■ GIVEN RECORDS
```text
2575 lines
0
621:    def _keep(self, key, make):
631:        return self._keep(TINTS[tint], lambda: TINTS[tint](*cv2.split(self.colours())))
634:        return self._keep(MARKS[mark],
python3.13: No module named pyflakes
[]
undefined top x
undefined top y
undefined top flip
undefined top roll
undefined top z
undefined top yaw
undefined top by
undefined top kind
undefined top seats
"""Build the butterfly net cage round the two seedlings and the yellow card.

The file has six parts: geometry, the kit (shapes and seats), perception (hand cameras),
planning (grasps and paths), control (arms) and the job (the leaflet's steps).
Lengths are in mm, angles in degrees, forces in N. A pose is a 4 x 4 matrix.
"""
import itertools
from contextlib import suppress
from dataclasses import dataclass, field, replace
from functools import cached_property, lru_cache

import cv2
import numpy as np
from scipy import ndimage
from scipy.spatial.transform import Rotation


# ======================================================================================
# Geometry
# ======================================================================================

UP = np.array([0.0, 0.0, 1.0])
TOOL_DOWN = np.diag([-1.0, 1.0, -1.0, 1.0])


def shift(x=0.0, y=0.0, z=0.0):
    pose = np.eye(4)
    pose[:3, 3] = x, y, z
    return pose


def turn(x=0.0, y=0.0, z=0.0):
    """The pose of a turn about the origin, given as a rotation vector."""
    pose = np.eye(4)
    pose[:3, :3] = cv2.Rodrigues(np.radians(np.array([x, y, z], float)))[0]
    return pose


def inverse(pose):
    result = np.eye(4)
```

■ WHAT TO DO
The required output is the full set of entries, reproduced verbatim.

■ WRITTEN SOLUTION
```text
2575 lines
0
621:    def _keep(self, key, make):
631:        return self._keep(TINTS[tint], lambda: TINTS[tint](*cv2.split(self.colours())))
634:        return self._keep(MARKS[mark],
python3.13: No module named pyflakes
[]
undefined top x
undefined top y
undefined top flip
undefined top roll
undefined top z
undefined top yaw
undefined top by
undefined top kind
undefined top seats
"""Build the butterfly net cage round the two seedlings and the yellow card.

The file has six parts: geometry, the kit (shapes and seats), perception (hand cameras),
planning (grasps and paths), control (arms) and the job (the leaflet's steps).
Lengths are in mm, angles in degrees, forces in N. A pose is a 4 x 4 matrix.
"""
import itertools
from contextlib import suppress
from dataclasses import dataclass, field, replace
from functools import cached_property, lru_cache

import cv2
import numpy as np
from scipy import ndimage
from scipy.spatial.transform import Rotation


# ======================================================================================
# Geometry
# ======================================================================================

UP = np.array([0.0, 0.0, 1.0])
TOOL_DOWN = np.diag([-1.0, 1.0, -1.0, 1.0])


def shift(x=0.0, y=0.0, z=0.0):
    pose = np.eye(4)
    pose[:3, 3] = x, y, z
    return pose


def turn(x=0.0, y=0.0, z=0.0):
    """The pose of a turn about the origin, given as a rotation vector."""
    pose = np.eye(4)
    pose[:3, :3] = cv2.Rodrigues(np.radians(np.array([x, y, z], float)))[0]
    return pose


def inverse(pose):
    result = np.eye(4)
```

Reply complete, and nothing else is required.